A flat-pack Mari Lwyd kit designed by David Pitt and sold by ‘trac’

Horse skulls are a bit hard to come by these days, but if you want your own Mari Lwyd, you can order a flat pack horse skull kit here….

Breakfast With Dippy

1 Dec

dippy 1

Went on a family trip to Cardiff today with Husb and two younger relatives, to see Dippy the Diplodocus who is touring the UK. The National Museum in Cardiff had laid on a breakfast viewing, with sausage baps, warm cinammon rolls and squidgy dino-themed cookies. It was grand. We were all excited to see the legendary Dippy and I had to have a scribble, from behind with some severe foreshortening. Lovely stuff.

dippy 2

Dippy is huge! He will be staying in Cardiff at the National Museum until the end of January and it’s free to go and see him.

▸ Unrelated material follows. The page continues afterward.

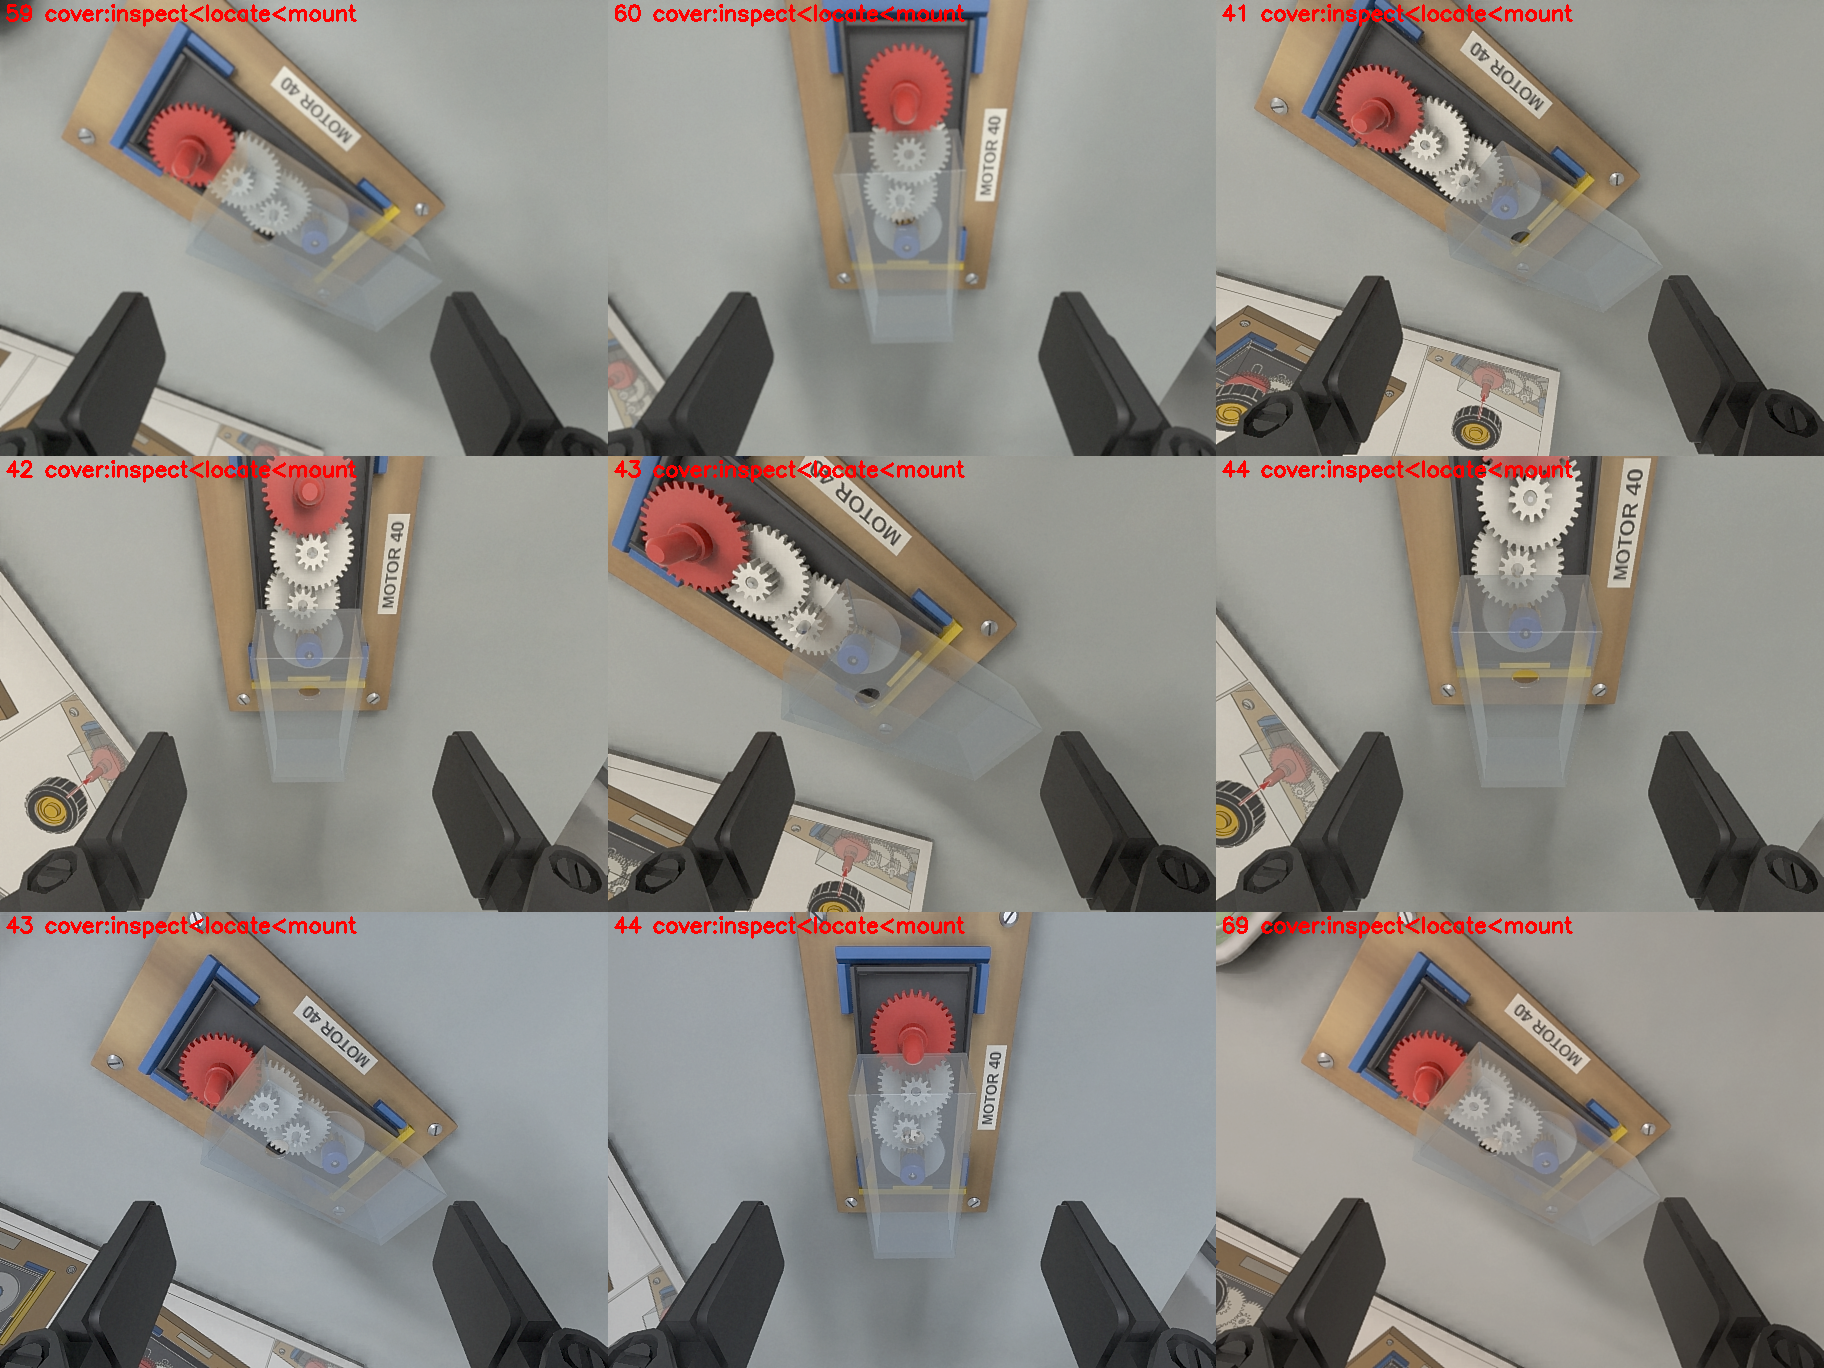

The Debut Of Musical Scribblefish

19 Nov

A blog I wrote for the FIRE Lab (Freshwater Interdisciplinary Research and Evaluation Laboratory) about our new public art engagement activity – it was fun, fishy – and mucky!

SAD 3

Please click on the link below ….

The Debut Of Musical Scribblefish

City Centre Thug

7 Nov

city centre thug

 

This image has had quite a lengthy journey. I did the original drawing (below) of a seagull, or city centre thug around these parts, at Swansea Museum weeks ago, working with Edinburgh-based printmaker Kelly Stewart, sketching antique taxidermy birds and bugs from the Museum collections.

 

 

Then I created a transparency to transfer the drawing onto a photosensitised screen. When it was exposed, developed and dried I tried out a load of trial prints onto cheap newsprint paper, using Daler Rowney System 3 acrylic paint, black with a hint of purple, and some printmaking medium.

And finally I printed an edition of 6 onto Fabriano Rosapina paper (285gsm) with one Artist Proof and one leftover, which is a reject. Fabriano paper comes from the Italian town of Fabriano which has been a centre for papermaking for nearly eight hundred years.